In order to further elaborate my method and to reemphasize this insistence on the bodily, I want to trace a sound as it moves through a set of works: a sigh in Coleridge’s ‘Reflections on Having Left a Place of Retirement’, to the susurration of the trees in Dorothy Wordsworth’s Alfoxden Notebook. This sound reaches an extraordinary formal apotheosis in the ‘sighs from the depths’ of De Quincey’s Suspiria di Profundis; I’ll take up the sound of mourning and grief he shapes at the end of Chapter 3. In such a tracing the sound moves from the physical automatic sounding of the body to the sound textures of the phenomenal world to a desperate allegorical attempt to mediate between such lived events. Rather than see these phenomena as distinct (the sighing subject, the sounds of the object world) I suggest an inseparability wherein the very transitoriness of involuntary experience constitutes the texture of lived experience, the stuff of the self.
In ‘Reflections on Having Left a Place of Retirement’ Coleridge interrupts his deeply personal reflections on the emotional, aesthetic and religious value of his experience with Sara in Clevedon to tell us a story. We know it’s a story because it begins: ‘once’. But before I turn to the story and its purpose in the poem, I want to examine the nature of the scene it seeks to explain (if that’s the right word). Having established a scene of sensual beauty, the lovers, ‘twined’ like the ‘jasmines’, are held in a multi-sensual embrace; the sound of the ‘sea’s faint murmur’, the scent of the jasmine and myrtle, complete the visually arresting composition. The pleasure inherent in the scene, both for the speaker in retrospect and for the reader performatively, depends on this sensual overdetermination – is the source of pleasure the soothing calm of the constant distant murmur, or the even more ephemeral scent of the flowers? We cannot really parse such experiences given their complexity; imagine the subtlety of the shift from experiencing the scent of the myrtles to experiencing the scent of the jasmine, and of the combination of the two. Coleridge foregrounds this experiential plenitude by staging the scene as a series of events: ‘In the open air / Our myrtles blossomed’ (4–5), syntactically joined halves of two enjambed lines, read as an overwhelming sensual moment, transforming the entire world of experience, while also standing as a figure for sexual consummation. The mysterious relationship of sensation to figuration works like a kind of translation as the ‘our’ of ‘our myrtles’ gets dispersed into the ‘open air’. Out of this experience of overwhelming sensual pleasure, the self diffused into the ether, Coleridge offers a surprisingly modest claim: ‘the little landscape round / Was green and woody, and refreshed the eye’ (6–7).
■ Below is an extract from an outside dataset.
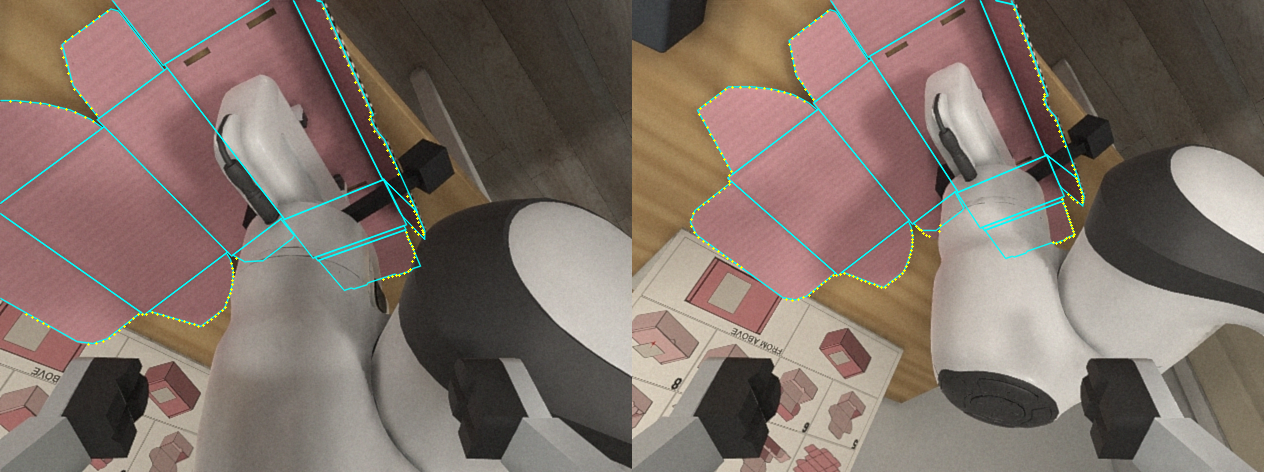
The sensual pleasure and beauty of the scene has the power to restore us. The ‘eye’ becomes jaded over time, and Coleridge seeks to establish (in aesthetic terms) that natural beauty has the power to transform the viewer, to ‘refresh the eye’. Further he hopes that this is a natural and universal phenomenon – so perhaps not quite so modest a claim as it appears. Rhetorically then, the short ‘once’ narrative inserted into Coleridge’s reminiscence of the complex systems of value inherent in the scene stands as evidence of the rightness of the poet’s judgment, as a means of confirming the value of his pleasure. The young citizen from Bristol proves the ideal witness. He has walked out from Bristol on a Sunday, eschewing church for the restorative experience of the natural world. This coincides with the promise of having the ‘eye refreshed’, and the poet’s parenthetical aside that the walker was engaged in ‘Hallowing his Sabbath-day by quietness’ (10), expands the stakes of the poem (and this narrative demonstration within the poem) by asserting the religious content for such experiences.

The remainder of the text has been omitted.